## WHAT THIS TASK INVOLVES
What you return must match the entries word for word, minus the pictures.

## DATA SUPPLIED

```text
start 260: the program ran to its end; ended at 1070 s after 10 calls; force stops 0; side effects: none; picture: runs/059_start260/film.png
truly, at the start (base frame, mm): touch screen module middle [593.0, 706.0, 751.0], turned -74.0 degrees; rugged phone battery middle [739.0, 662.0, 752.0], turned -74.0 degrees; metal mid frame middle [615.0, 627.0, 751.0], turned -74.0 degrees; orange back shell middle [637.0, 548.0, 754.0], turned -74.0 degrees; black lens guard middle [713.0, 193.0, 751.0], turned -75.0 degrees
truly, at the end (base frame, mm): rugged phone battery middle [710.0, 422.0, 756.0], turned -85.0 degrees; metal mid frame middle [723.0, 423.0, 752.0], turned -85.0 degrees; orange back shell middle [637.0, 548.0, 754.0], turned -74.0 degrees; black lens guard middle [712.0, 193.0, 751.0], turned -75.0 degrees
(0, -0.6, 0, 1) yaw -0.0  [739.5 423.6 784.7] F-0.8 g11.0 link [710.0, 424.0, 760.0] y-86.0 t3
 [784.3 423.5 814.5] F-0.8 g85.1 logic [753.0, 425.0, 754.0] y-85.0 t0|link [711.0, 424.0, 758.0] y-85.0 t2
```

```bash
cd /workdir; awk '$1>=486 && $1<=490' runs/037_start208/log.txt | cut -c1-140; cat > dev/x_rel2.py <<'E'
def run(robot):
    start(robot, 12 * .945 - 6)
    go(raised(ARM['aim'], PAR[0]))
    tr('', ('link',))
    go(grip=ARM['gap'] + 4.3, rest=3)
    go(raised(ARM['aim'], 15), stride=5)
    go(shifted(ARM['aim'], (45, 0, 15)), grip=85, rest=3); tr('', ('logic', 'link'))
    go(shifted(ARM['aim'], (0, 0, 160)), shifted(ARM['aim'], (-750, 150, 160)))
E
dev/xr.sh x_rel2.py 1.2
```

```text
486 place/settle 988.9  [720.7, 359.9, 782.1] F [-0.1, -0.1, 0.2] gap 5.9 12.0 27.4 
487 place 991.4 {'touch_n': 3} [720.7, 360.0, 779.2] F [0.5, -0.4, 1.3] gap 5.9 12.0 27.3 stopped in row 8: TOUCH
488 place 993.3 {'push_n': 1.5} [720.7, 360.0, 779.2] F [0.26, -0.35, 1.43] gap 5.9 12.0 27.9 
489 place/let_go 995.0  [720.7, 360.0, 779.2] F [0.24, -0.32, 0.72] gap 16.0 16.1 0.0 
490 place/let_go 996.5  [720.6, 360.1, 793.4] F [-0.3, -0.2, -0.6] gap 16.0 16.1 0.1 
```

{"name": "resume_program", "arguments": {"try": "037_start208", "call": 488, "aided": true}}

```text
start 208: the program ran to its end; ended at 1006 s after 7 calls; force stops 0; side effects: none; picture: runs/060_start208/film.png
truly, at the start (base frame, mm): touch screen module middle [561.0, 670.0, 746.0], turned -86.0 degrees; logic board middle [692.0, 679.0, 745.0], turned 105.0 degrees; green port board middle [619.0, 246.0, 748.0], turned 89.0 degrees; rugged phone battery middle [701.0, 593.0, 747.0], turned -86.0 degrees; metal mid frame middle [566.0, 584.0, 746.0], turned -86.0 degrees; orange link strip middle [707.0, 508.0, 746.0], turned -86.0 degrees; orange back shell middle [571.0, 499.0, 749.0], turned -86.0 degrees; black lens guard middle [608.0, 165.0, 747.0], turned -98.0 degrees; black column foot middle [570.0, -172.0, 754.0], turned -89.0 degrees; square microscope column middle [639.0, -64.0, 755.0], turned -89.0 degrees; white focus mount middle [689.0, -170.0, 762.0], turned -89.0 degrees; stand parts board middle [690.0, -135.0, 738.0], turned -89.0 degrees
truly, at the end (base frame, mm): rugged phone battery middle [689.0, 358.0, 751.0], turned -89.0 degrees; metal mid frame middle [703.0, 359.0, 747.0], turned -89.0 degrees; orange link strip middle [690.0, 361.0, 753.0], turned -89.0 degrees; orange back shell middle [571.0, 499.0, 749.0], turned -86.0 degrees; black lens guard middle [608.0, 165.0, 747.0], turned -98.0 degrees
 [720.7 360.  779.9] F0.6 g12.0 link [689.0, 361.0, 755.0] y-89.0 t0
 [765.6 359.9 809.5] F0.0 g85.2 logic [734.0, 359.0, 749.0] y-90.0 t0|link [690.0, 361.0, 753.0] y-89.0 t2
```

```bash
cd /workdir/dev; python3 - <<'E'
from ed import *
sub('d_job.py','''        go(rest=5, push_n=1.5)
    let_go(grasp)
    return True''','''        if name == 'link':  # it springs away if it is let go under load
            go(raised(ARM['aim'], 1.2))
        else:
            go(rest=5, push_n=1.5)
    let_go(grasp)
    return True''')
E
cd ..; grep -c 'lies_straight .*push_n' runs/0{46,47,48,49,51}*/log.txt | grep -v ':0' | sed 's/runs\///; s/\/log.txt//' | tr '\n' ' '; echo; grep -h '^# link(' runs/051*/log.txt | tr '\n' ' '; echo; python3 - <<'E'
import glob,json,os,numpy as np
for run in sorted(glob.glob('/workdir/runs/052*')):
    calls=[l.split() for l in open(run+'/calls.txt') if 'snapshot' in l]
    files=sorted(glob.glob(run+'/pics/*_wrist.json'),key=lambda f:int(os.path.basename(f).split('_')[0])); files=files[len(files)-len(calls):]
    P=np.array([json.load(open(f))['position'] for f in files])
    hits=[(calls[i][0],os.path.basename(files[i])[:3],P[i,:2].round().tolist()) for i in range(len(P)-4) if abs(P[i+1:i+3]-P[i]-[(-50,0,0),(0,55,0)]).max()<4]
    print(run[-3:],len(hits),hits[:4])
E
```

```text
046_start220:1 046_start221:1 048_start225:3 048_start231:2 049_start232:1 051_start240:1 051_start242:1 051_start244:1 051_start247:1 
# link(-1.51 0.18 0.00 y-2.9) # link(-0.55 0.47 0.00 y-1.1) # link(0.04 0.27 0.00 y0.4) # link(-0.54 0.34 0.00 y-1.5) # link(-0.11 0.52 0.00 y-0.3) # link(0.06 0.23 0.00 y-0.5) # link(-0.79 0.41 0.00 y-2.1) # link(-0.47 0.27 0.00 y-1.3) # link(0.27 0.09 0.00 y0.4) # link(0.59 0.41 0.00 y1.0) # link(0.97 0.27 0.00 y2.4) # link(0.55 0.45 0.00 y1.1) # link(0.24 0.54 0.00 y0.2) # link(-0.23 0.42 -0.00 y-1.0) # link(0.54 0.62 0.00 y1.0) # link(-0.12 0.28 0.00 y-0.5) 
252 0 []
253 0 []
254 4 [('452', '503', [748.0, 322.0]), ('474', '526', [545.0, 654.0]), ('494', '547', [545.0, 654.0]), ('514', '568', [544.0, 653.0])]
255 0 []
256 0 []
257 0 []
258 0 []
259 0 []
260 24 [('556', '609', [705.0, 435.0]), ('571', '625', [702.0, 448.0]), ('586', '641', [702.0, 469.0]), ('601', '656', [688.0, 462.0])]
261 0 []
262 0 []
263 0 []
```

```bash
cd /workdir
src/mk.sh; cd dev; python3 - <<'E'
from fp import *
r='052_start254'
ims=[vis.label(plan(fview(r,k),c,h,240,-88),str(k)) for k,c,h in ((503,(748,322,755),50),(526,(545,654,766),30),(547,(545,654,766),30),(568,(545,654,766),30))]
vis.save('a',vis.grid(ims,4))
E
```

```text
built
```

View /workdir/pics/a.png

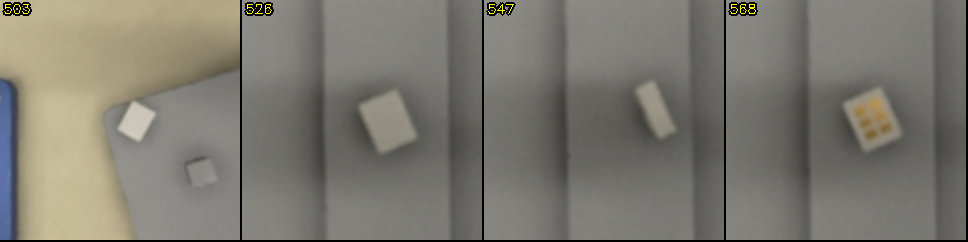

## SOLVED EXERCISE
```text
start 260: the program ran to its end; ended at 1070 s after 10 calls; force stops 0; side effects: none; picture: runs/059_start260/film.png
truly, at the start (base frame, mm): touch screen module middle [593.0, 706.0, 751.0], turned -74.0 degrees; rugged phone battery middle [739.0, 662.0, 752.0], turned -74.0 degrees; metal mid frame middle [615.0, 627.0, 751.0], turned -74.0 degrees; orange back shell middle [637.0, 548.0, 754.0], turned -74.0 degrees; black lens guard middle [713.0, 193.0, 751.0], turned -75.0 degrees
truly, at the end (base frame, mm): rugged phone battery middle [710.0, 422.0, 756.0], turned -85.0 degrees; metal mid frame middle [723.0, 423.0, 752.0], turned -85.0 degrees; orange back shell middle [637.0, 548.0, 754.0], turned -74.0 degrees; black lens guard middle [712.0, 193.0, 751.0], turned -75.0 degrees
(0, -0.6, 0, 1) yaw -0.0  [739.5 423.6 784.7] F-0.8 g11.0 link [710.0, 424.0, 760.0] y-86.0 t3
 [784.3 423.5 814.5] F-0.8 g85.1 logic [753.0, 425.0, 754.0] y-85.0 t0|link [711.0, 424.0, 758.0] y-85.0 t2
```

```bash
cd /workdir; awk '$1>=486 && $1<=490' runs/037_start208/log.txt | cut -c1-140; cat > dev/x_rel2.py <<'E'
def run(robot):
    start(robot, 12 * .945 - 6)
    go(raised(ARM['aim'], PAR[0]))
    tr('', ('link',))
    go(grip=ARM['gap'] + 4.3, rest=3)
    go(raised(ARM['aim'], 15), stride=5)
    go(shifted(ARM['aim'], (45, 0, 15)), grip=85, rest=3); tr('', ('logic', 'link'))
    go(shifted(ARM['aim'], (0, 0, 160)), shifted(ARM['aim'], (-750, 150, 160)))
E
dev/xr.sh x_rel2.py 1.2
```

```text
486 place/settle 988.9  [720.7, 359.9, 782.1] F [-0.1, -0.1, 0.2] gap 5.9 12.0 27.4 
487 place 991.4 {'touch_n': 3} [720.7, 360.0, 779.2] F [0.5, -0.4, 1.3] gap 5.9 12.0 27.3 stopped in row 8: TOUCH
488 place 993.3 {'push_n': 1.5} [720.7, 360.0, 779.2] F [0.26, -0.35, 1.43] gap 5.9 12.0 27.9 
489 place/let_go 995.0  [720.7, 360.0, 779.2] F [0.24, -0.32, 0.72] gap 16.0 16.1 0.0 
490 place/let_go 996.5  [720.6, 360.1, 793.4] F [-0.3, -0.2, -0.6] gap 16.0 16.1 0.1 
```

{"name": "resume_program", "arguments": {"try": "037_start208", "call": 488, "aided": true}}

```text
start 208: the program ran to its end; ended at 1006 s after 7 calls; force stops 0; side effects: none; picture: runs/060_start208/film.png
truly, at the start (base frame, mm): touch screen module middle [561.0, 670.0, 746.0], turned -86.0 degrees; logic board middle [692.0, 679.0, 745.0], turned 105.0 degrees; green port board middle [619.0, 246.0, 748.0], turned 89.0 degrees; rugged phone battery middle [701.0, 593.0, 747.0], turned -86.0 degrees; metal mid frame middle [566.0, 584.0, 746.0], turned -86.0 degrees; orange link strip middle [707.0, 508.0, 746.0], turned -86.0 degrees; orange back shell middle [571.0, 499.0, 749.0], turned -86.0 degrees; black lens guard middle [608.0, 165.0, 747.0], turned -98.0 degrees; black column foot middle [570.0, -172.0, 754.0], turned -89.0 degrees; square microscope column middle [639.0, -64.0, 755.0], turned -89.0 degrees; white focus mount middle [689.0, -170.0, 762.0], turned -89.0 degrees; stand parts board middle [690.0, -135.0, 738.0], turned -89.0 degrees
truly, at the end (base frame, mm): rugged phone battery middle [689.0, 358.0, 751.0], turned -89.0 degrees; metal mid frame middle [703.0, 359.0, 747.0], turned -89.0 degrees; orange link strip middle [690.0, 361.0, 753.0], turned -89.0 degrees; orange back shell middle [571.0, 499.0, 749.0], turned -86.0 degrees; black lens guard middle [608.0, 165.0, 747.0], turned -98.0 degrees
 [720.7 360.  779.9] F0.6 g12.0 link [689.0, 361.0, 755.0] y-89.0 t0
 [765.6 359.9 809.5] F0.0 g85.2 logic [734.0, 359.0, 749.0] y-90.0 t0|link [690.0, 361.0, 753.0] y-89.0 t2
```

```bash
cd /workdir/dev; python3 - <<'E'
from ed import *
sub('d_job.py','''        go(rest=5, push_n=1.5)
    let_go(grasp)
    return True''','''        if name == 'link':  # it springs away if it is let go under load
            go(raised(ARM['aim'], 1.2))
        else:
            go(rest=5, push_n=1.5)
    let_go(grasp)
    return True''')
E
cd ..; grep -c 'lies_straight .*push_n' runs/0{46,47,48,49,51}*/log.txt | grep -v ':0' | sed 's/runs\///; s/\/log.txt//' | tr '\n' ' '; echo; grep -h '^# link(' runs/051*/log.txt | tr '\n' ' '; echo; python3 - <<'E'
import glob,json,os,numpy as np
for run in sorted(glob.glob('/workdir/runs/052*')):
    calls=[l.split() for l in open(run+'/calls.txt') if 'snapshot' in l]
    files=sorted(glob.glob(run+'/pics/*_wrist.json'),key=lambda f:int(os.path.basename(f).split('_')[0])); files=files[len(files)-len(calls):]
    P=np.array([json.load(open(f))['position'] for f in files])
    hits=[(calls[i][0],os.path.basename(files[i])[:3],P[i,:2].round().tolist()) for i in range(len(P)-4) if abs(P[i+1:i+3]-P[i]-[(-50,0,0),(0,55,0)]).max()<4]
    print(run[-3:],len(hits),hits[:4])
E
```

```text
046_start220:1 046_start221:1 048_start225:3 048_start231:2 049_start232:1 051_start240:1 051_start242:1 051_start244:1 051_start247:1 
# link(-1.51 0.18 0.00 y-2.9) # link(-0.55 0.47 0.00 y-1.1) # link(0.04 0.27 0.00 y0.4) # link(-0.54 0.34 0.00 y-1.5) # link(-0.11 0.52 0.00 y-0.3) # link(0.06 0.23 0.00 y-0.5) # link(-0.79 0.41 0.00 y-2.1) # link(-0.47 0.27 0.00 y-1.3) # link(0.27 0.09 0.00 y0.4) # link(0.59 0.41 0.00 y1.0) # link(0.97 0.27 0.00 y2.4) # link(0.55 0.45 0.00 y1.1) # link(0.24 0.54 0.00 y0.2) # link(-0.23 0.42 -0.00 y-1.0) # link(0.54 0.62 0.00 y1.0) # link(-0.12 0.28 0.00 y-0.5) 
252 0 []
253 0 []
254 4 [('452', '503', [748.0, 322.0]), ('474', '526', [545.0, 654.0]), ('494', '547', [545.0, 654.0]), ('514', '568', [544.0, 653.0])]
255 0 []
256 0 []
257 0 []
258 0 []
259 0 []
260 24 [('556', '609', [705.0, 435.0]), ('571', '625', [702.0, 448.0]), ('586', '641', [702.0, 469.0]), ('601', '656', [688.0, 462.0])]
261 0 []
262 0 []
263 0 []
```

```bash
cd /workdir
src/mk.sh; cd dev; python3 - <<'E'
from fp import *
r='052_start254'
ims=[vis.label(plan(fview(r,k),c,h,240,-88),str(k)) for k,c,h in ((503,(748,322,755),50),(526,(545,654,766),30),(547,(545,654,766),30),(568,(545,654,766),30))]
vis.save('a',vis.grid(ims,4))
E
```

```text
built
```

View /workdir/pics/a.png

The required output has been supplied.